Bir güle sahip olmak isteyen kişi, önce o gülü onu sevdiğine inandırır, sonra o güle güven aşılar fakat bir gün onu yaşam damarı olan toprağından ayırır ve onu alıp bir kere kokladıktan sonra bir kitabın arasında kurumaya mahkum bırakır. Gülü sevip sonsuza kadar saklamanın tek yolunun bu olduğunu düşünen o kişi aslında hem gülü eşsiz renginden hem de tazecik kokusundan olan gülü oracıkta bir kitabın arasında unutur gider. Zavallı gül sonsuz bir güven duyduğu ve sevgisine koşulsuz inandığı o kişinin aslında bir yalancı olduğunu, onu tek terk etmeyecek şeyin hala onu sarmalayan dikenler olduğunu anladığında artık çok geçtir fakat dikenler hala orada onunladır ve ne kadar geç olsa da her şey aslında işte şimdi bitti dediğimiz yerde başlar. Umut, oyunun sonunda saklandığı yerden çıkar ve hayatı sobeler. İşte o zaman kitabın arasındaki gül, dikenleriyle birlikte toprağa düşer. Toprağa karışır ve yeniden doğduğunda artık koşulsuz sevdiği ve tek güvendiği şey dikenleridir.

Unutmayın, bir gül dikenleri varsa güldür ve bir gülü dikenlerinden yalnızca o izin verirse ayırabilirsiniz.

İşte o gül benim, kurumaya mahkum edildim fakat toprağa düşüp yeniden doğdum, tek bir farkla; artık dikensizdim ve dikenlerime tekrar kavuşmak için her şeyi yapardım.

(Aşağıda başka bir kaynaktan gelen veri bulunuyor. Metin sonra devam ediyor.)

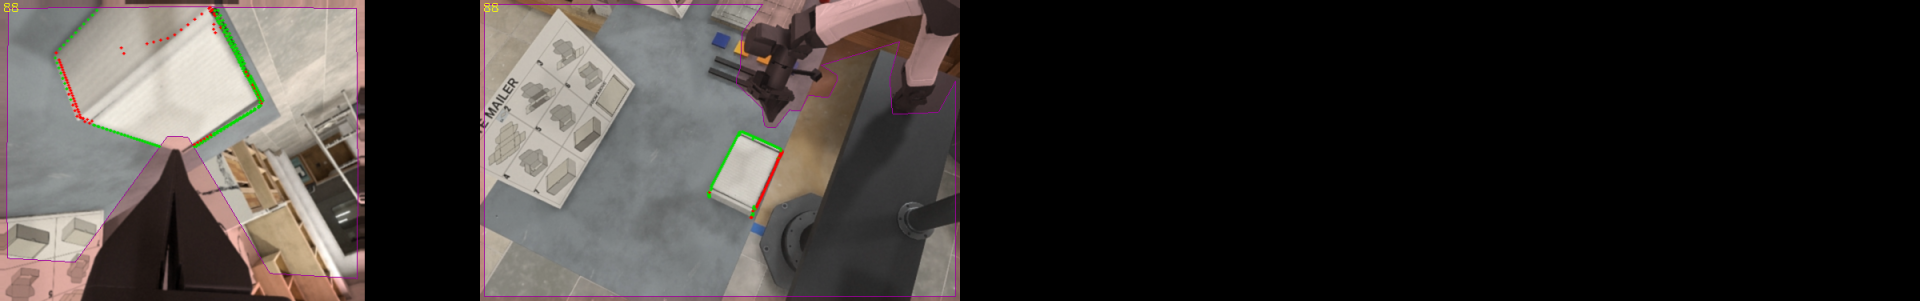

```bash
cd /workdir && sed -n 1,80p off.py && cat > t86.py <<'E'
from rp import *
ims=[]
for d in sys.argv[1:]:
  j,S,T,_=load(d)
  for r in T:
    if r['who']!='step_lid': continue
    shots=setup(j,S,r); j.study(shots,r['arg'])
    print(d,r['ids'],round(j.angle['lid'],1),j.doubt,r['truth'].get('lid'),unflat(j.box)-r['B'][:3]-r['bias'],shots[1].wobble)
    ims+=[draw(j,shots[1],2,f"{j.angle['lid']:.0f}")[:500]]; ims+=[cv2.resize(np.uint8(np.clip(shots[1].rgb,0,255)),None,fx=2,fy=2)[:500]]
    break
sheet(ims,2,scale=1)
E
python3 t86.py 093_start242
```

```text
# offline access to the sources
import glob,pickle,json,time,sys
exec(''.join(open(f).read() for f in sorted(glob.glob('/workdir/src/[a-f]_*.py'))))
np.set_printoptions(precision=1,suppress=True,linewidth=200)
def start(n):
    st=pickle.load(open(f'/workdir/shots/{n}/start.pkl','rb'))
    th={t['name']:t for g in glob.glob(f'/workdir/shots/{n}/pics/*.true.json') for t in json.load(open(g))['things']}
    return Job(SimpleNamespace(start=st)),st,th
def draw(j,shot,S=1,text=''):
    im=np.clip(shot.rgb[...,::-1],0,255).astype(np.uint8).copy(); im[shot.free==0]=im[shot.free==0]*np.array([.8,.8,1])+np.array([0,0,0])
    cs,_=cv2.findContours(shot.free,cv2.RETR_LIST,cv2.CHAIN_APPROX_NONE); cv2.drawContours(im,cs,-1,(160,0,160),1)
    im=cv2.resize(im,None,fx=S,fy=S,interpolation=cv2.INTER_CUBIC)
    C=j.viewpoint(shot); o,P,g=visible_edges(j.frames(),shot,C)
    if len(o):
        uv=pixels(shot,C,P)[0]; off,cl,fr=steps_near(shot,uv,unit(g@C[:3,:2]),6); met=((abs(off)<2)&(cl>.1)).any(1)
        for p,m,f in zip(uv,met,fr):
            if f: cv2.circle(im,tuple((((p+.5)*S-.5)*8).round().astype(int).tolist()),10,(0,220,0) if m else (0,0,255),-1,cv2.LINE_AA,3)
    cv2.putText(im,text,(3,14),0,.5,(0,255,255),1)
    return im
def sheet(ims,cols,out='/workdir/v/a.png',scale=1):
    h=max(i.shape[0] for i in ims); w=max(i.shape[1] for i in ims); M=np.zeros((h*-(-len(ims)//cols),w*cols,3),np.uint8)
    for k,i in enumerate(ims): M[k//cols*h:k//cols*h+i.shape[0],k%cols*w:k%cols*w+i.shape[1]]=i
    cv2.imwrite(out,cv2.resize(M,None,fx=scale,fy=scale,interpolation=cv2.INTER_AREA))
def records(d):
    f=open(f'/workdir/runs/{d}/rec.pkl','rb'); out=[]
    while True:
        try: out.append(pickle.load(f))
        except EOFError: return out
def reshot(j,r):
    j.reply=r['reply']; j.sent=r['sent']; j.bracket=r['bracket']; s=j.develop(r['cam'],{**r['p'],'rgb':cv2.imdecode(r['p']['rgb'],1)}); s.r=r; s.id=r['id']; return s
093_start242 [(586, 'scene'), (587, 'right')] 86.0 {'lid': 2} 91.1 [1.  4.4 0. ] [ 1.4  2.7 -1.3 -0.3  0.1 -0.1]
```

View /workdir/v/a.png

Ben o gülüm fakat zavallı değilim; sadece gözlerimi yumdum, susuyorum. Gözlerimi yumdum ve susuyorum diye kabullendiğim sanılmasın. Gözlerimi açtığımda bakacağım ilk kişiyi cehennemimde yakacağım. Konuştuğumda kelimelerimden akan zehrimi baktığım ilk kişiye sunacağım.

Gözlerimi açtım. İlk gördüğüm kişi Lucien oldu. Dudaklarımı araladığımdaysa kelimelerimden akan zehir onun kanına karıştı. Yavaşça acı içinde öleceksin Lucien.

"İyiyim." Eksiğim. Hayatımda hiç, birkaç dakikanın bir ömre bedel olabileceğini düşünmemiştim. Hiçbir kelime bu kadar çok canımı yakmamıştı. Ona gülümsedim ve bunu yaparken dudaklarımın parçalandığına yemin edebilirdim. "Biliyorsun, arada oluyor böyle." diye palavradan bir cümle dudaklarımdan firar ettiğinde aslında söylemek istediğim şey bu değildi. Şu an o kadar afallamıştım ki, aklım o kadar karışıktı ki hangi Jocelyn olduğumdan bile emin olamıyordum. Anılar iç içe geçmiş, geçmiş Jocelyn ve Damian gitmeden önceki Jocelyn'in anıları bir olup beni bir karmaşanın içine sürüklemişti.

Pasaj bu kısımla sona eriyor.